Integrating Radiology Technology and Patient Care
Episode

Michael Cecil, Director of Advanced Imaging at Virginia Mason Medical Center

Integrating Radiology Technology and Patient Care

Communication technologies can significantly improve collaboration and efficiency within interventional radiology.

In today’s episode, Michael Cecil, Director of Advanced Imaging at Virginia Mason Medical Center, dives into the ever-evolving field of radiology and the challenges in integrating different systems in radiology departments, emphasizing the need for a vendor-neutral solution to maintain revenue streams. Discussing interventional radiology challenges during the pandemic, Michael emphasizes the significance of effective communication technologies. He advocates for a collaborative approach in healthcare, facilitating the cooperation of various specialists and touches upon the meticulous management of HIPAA compliance and data integrity in healthcare facilities. He also underscores the significance of patient engagement and advocates for radiology equipment that prioritizes patient comfort.

Get ready for an enlightening discussion on the heart of patient-centric radiology, advocating for comfort, transparency, and collaborative healthcare practices. 

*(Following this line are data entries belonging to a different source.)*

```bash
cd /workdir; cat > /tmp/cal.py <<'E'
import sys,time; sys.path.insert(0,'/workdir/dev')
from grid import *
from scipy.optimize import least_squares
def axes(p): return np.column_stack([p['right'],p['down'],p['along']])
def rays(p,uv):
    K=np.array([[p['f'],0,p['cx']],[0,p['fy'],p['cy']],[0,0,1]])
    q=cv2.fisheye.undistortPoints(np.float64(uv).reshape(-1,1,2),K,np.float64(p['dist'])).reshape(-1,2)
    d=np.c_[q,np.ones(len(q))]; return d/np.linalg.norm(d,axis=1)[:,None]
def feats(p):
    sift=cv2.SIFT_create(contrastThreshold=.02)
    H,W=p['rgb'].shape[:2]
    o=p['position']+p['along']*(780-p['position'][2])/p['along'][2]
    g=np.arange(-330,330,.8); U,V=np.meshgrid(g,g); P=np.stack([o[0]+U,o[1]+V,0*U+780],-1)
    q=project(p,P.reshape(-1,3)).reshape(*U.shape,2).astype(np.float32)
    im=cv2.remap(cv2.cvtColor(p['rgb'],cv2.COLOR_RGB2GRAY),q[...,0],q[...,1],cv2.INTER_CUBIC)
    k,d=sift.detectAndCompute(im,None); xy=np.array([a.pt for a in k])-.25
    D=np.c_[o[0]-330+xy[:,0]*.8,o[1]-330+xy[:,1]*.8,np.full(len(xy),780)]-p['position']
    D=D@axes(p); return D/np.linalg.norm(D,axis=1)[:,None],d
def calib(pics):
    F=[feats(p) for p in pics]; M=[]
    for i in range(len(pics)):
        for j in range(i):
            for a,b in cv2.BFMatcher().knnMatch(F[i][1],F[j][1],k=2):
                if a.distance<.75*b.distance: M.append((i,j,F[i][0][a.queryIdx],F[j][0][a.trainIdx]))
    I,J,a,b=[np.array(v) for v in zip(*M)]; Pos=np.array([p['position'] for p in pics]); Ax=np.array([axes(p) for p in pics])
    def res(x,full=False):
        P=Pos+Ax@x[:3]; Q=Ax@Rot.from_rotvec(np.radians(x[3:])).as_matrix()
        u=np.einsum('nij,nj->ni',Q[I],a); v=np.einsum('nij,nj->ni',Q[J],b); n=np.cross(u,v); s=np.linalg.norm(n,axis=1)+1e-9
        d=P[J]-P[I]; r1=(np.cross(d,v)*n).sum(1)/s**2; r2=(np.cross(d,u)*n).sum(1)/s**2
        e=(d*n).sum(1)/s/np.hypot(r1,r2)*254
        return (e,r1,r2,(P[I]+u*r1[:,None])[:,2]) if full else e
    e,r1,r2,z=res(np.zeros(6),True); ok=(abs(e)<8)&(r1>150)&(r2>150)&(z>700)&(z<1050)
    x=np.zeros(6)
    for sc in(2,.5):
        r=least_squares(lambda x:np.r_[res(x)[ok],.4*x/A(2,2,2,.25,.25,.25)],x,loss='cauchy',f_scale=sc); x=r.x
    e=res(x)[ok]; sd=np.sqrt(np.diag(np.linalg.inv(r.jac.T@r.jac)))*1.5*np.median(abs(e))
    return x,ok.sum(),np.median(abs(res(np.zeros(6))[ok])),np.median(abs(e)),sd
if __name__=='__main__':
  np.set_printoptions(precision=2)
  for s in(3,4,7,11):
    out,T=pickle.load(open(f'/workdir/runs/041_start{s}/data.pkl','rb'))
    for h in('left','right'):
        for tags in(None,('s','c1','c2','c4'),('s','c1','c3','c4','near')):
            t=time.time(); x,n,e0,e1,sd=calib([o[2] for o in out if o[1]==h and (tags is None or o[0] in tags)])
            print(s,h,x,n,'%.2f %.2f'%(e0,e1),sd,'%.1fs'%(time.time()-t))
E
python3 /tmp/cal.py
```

Integrating Radiology Technology and Patient Care

About Michael Cecil:

Michael Cecil began his Radiology career in 1987 in the USAF (Air Force), where he was fortunate enough to be trained in Diagnostic Imaging, CT, MR, and in Interventional Radiology. He spent his 30-plus years in the field working in multiple settings, from level 1 trauma hospitals to rural clinics, also worked on the commercial side of Radiology as an Advanced Applications for Siemens Medical Solutions.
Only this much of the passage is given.